Frank absolutely can't have survived forever without any consequences to all of this bad behavior, particularly that behavior has been allowed in many ways by the fact that his family has stuck around. For all their complaints, there is still a roof over his head and food that he can steal. And as everybody is moving on, what is going to happen to Frank? Who is going to look after Frank? Who is going to take care of Frank? People are ready to go and have their own lives. Carl's [Ethan Cutkosky] a police officer, has a check and wants his own apartment; he's not taking Frank with him. Tami and Lip, Tami's not going to put up with that and Lip wouldn't want to either. Ian and Mickey don't want Frank. Debbie is default but is that just gender expectations that the daughter will take care of him —
Especially considering Debbie saw what taking care of Frank did to Fiona.
Yes! So, part of it is like, "Uh oh, who's going to take care of Dad? Oh, he's still around? Why isn't he dead? Why can't he just die and help everybody out?" But then you don't want that to really happen if it's your father. All of that is part of what happens toward the end of the season.
You mentioned Carl being a cop now. How has the Black Lives Matter movement impacted the story you're looking to tell with that character?
We're trying to use Carl to deal with issues of what should policing be. My personal opinion is that nobody really believes that we should defund the police; nobody wants there to be absolutely no one to respond to things that happen. But we have to re-look at what the function of police is: What are we depending upon the police to do? What should their function be and how should they react within the community? Carl, who is very gung-ho, has to deal with the different kinds of policing that he comes into contact with from his training officers, who all have very different attitudes about how to be police officers. The whole sense of racial injustice and what has happened, we continue to play those stories with Liam and with Veronica, [and explore the] frustrations about how little progress there is and the conversations about it. I want to say this without it getting controversial because I don't really want to be a controversial figure in any of this, but there is a big difference between how in conversations with people who live in these more challenged and racially mixed communities where there is a lot of poverty and everything, the whole conversation about safety is very different than the one in a wealthy community or a fully white community. If you go into neighborhoods like the South Side and ask people if they want to defund the police, [the answer is] no. But what they want is no racial profiling; They want there to be responsiveness and they want it to not look like every time anybody shows up it's like a SWAT team showing up. They want compassion, understanding and a realization of what the community actually needs. We are trying to deal with those issues through Carl but also through Veronica and some of what Liam is going through.
With the finale still to be written, will Emmy Rossum's Fiona return?
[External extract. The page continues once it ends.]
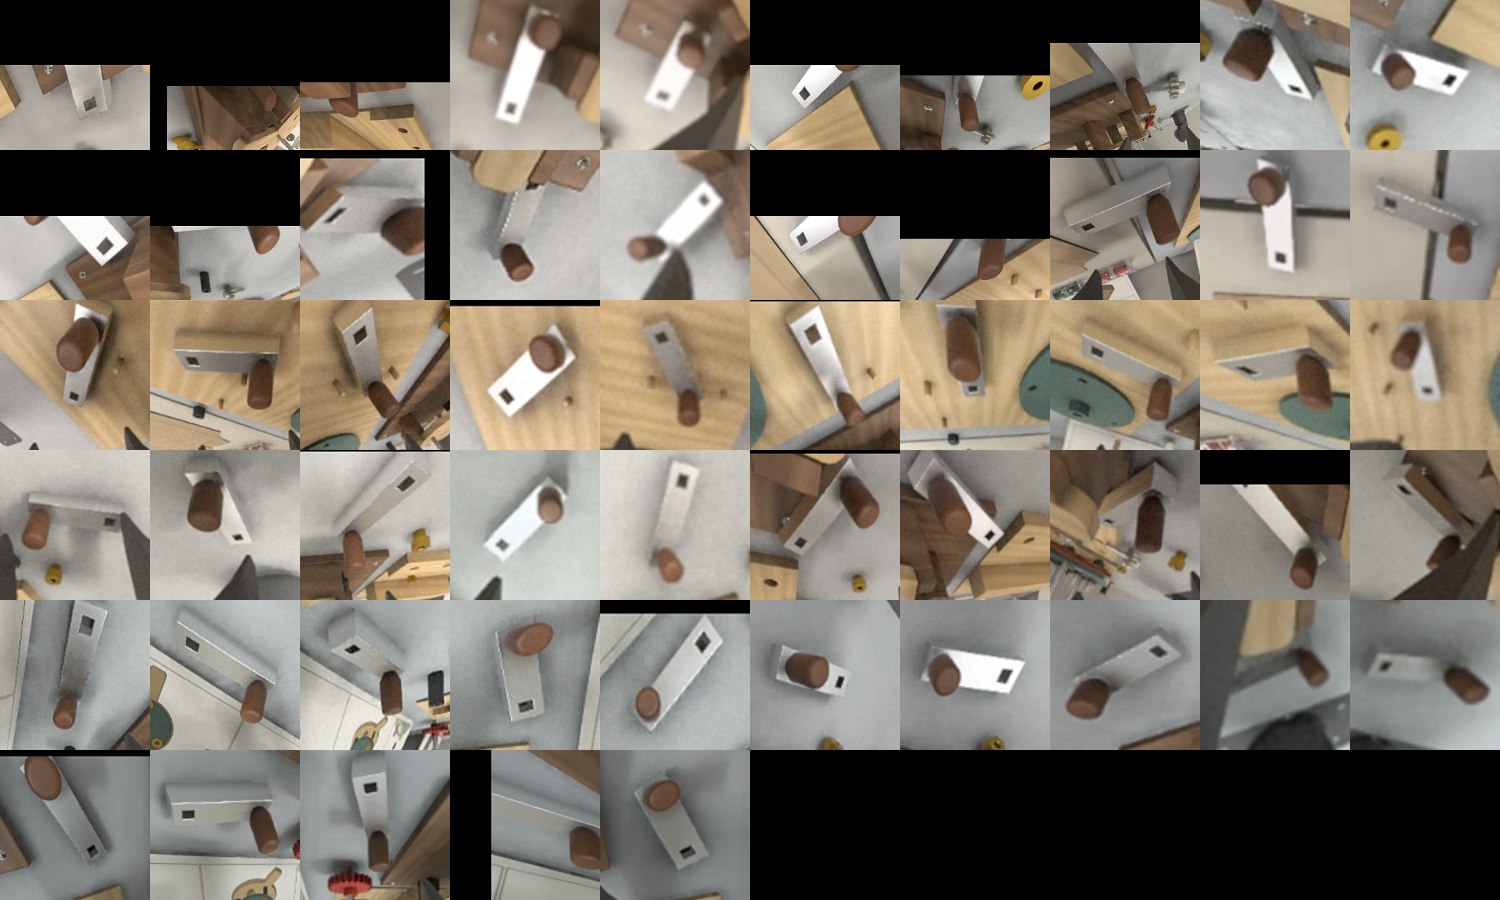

We have no idea. I would love for her to come back. We have talked and she would love to try and be able to do it. The reality is that they had to stop production on Angelyne and don't know when they're going back. As we get closer to it, if they have not gone back into production and if she is on the West Coast, there is a good chance that we'll be able to get her in to do something. It won't be a big thing because of all of her other obligations. There is so much up in the air trying to schedule things during the pandemic. As I write it, I'm going to talk to her about it again, hoping we can work something out, but it may not happen. And it won't be because she doesn't want to do it. It would be because logistically we can't figure out how to do it. Everything is a bit of a nightmare from the logistical scheduling point to keep people safe. It's all being done for the right reasons, but it can make what used to be easy — fly out here Saturday, shoot Monday and leave Monday night — none of that's happening anymore.
Shameless returns Sunday on Showtime. Interview edited for length and clarity.